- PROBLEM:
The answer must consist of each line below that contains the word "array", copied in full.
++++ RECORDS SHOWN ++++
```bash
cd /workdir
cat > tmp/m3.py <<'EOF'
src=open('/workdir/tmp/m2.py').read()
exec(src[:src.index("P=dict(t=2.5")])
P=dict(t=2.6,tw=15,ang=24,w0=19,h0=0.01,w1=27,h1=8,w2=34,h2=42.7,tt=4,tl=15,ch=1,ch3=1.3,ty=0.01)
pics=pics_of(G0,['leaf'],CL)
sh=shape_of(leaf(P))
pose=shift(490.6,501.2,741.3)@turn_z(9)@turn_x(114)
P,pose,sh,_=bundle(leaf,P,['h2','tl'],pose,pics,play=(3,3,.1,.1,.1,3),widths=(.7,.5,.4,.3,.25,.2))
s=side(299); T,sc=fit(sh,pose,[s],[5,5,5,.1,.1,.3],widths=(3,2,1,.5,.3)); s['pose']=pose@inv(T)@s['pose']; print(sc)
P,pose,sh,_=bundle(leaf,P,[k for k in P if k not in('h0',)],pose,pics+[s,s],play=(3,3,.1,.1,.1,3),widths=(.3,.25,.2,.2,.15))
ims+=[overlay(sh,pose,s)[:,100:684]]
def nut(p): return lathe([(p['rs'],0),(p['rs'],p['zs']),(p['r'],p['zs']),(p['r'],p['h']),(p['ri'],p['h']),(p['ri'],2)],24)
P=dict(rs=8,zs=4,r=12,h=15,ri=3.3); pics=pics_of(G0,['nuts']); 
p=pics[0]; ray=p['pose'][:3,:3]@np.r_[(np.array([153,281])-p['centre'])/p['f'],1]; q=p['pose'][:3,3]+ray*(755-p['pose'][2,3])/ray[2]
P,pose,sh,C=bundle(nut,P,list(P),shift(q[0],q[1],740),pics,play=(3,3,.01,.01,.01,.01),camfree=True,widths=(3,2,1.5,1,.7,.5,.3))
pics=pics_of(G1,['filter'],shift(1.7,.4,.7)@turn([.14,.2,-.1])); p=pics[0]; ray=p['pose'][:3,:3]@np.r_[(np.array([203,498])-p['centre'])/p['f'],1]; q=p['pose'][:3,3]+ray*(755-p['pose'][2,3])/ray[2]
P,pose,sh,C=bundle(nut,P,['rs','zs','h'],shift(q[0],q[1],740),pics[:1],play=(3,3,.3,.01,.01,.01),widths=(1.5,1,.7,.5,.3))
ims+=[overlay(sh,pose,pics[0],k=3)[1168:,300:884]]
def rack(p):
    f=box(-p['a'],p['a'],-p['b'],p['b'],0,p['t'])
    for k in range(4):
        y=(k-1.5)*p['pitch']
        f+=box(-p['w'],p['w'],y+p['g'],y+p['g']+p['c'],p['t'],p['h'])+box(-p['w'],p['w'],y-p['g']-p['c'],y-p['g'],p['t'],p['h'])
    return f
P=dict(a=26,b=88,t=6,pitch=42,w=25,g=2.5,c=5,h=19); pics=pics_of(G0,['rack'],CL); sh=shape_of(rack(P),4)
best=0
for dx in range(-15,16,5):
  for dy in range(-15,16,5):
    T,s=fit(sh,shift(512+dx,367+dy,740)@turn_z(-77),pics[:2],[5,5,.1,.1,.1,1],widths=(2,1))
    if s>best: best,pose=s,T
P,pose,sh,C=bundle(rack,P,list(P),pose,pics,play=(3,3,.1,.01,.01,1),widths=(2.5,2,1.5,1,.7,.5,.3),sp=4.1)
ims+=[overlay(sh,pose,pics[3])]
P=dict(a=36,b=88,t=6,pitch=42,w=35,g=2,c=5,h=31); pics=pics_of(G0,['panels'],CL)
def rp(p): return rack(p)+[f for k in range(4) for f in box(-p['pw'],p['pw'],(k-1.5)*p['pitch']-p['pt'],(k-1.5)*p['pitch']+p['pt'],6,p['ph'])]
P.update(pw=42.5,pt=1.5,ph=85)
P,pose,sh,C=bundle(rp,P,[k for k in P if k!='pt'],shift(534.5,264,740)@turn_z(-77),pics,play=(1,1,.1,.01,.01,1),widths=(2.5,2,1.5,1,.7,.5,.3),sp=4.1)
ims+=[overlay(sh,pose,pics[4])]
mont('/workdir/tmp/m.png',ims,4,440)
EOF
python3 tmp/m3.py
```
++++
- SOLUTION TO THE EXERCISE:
p=pics[0]; ray=p['pose'][:3,:3]@np.r_[(np.array([153,281])-p['centre'])/p['f'],1]; q=p['pose'][:3,3]+ray*(755-p['pose'][2,3])/ray[2]
pics=pics_of(G1,['filter'],shift(1.7,.4,.7)@turn([.14,.2,-.1])); p=pics[0]; ray=p['pose'][:3,:3]@np.r_[(np.array([203,498])-p['centre'])/p['f'],1]; q=p['pose'][:3,3]+ray*(755-p['pose'][2,3])/ray[2]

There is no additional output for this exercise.